電話響起,但是遙遠的位於樓下客廳裡,時鐘指著八點十分,這通電話我敢肯定是向老師打來的。盡責的向老師只要一看見學生遲到,立刻抄起手機撥到學生家裡詢問,尤其今天是開學典禮,八點準時開始卻不見我的蹤影,向老師一定會打來,而且他手機的「已撥電話」裡幾乎都是秀我的名字。
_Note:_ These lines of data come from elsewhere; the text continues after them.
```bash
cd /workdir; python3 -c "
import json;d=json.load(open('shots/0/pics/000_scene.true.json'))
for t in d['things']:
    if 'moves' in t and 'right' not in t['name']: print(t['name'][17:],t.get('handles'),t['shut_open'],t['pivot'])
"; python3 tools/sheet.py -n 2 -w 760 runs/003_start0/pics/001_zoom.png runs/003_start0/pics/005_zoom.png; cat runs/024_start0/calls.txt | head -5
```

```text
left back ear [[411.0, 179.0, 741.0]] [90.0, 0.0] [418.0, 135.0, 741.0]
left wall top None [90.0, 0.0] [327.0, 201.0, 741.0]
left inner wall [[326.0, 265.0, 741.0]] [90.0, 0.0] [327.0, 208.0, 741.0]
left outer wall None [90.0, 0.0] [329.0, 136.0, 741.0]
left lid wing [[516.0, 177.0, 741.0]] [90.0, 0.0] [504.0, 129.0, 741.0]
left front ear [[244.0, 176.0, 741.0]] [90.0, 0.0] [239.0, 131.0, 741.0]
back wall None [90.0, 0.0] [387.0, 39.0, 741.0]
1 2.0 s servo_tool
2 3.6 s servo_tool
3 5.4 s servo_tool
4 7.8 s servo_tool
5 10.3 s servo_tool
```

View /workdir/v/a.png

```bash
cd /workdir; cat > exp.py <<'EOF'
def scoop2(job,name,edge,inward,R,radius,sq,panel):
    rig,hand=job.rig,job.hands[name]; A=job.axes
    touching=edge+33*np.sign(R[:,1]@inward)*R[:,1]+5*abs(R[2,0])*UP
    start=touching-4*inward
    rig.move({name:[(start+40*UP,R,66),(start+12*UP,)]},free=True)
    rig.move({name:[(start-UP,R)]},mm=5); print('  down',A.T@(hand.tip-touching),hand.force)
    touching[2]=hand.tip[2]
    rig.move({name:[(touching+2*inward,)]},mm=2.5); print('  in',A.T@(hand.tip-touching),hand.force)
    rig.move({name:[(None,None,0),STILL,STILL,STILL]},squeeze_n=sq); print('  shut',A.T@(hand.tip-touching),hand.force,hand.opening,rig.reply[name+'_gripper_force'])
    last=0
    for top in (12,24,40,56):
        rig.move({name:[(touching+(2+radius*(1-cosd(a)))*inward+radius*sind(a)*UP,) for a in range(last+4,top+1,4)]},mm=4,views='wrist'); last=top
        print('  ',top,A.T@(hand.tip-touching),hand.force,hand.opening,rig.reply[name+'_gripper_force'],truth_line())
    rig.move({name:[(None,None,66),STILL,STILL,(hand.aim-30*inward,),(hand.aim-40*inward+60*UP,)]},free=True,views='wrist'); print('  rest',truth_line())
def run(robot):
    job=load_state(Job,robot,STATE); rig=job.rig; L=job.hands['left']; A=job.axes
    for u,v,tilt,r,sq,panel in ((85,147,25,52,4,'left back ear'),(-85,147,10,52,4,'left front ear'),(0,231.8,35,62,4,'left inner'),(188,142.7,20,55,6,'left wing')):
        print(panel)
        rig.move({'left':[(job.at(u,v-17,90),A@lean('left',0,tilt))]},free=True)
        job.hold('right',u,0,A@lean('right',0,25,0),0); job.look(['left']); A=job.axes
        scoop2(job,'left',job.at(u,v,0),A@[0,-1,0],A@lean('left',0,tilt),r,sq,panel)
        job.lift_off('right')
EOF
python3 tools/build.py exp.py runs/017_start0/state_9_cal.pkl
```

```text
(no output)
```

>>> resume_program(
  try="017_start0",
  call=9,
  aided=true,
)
      我還在床上,心裡期盼有人會把電話線拔掉,但是我又想起來了,我的家人全參加了一團墾丁旅遊團,聽說是旅行社大打折,我那不貪便宜卻圖個有趣的家人們,立刻就參加了。

      沒人在家。

      沒人接電話。

      我翻了個身,拒絕再看見制服,樓下的電話鈴聲也停了,緊接著,開學典禮的升旗歌很完整的傳進我家,在空盪的客廳裡迴繞著,再隨著階梯往上竄,我必須在睡夢中唱著歌,才能聽不見。

      之後,也不知道是不是我總睡不安穩的緣故,竟神智不清的抓起有洗衣精味道殘留的制服,一股腦兒的穿到身上。似乎鬆了一點,但我也沒理會。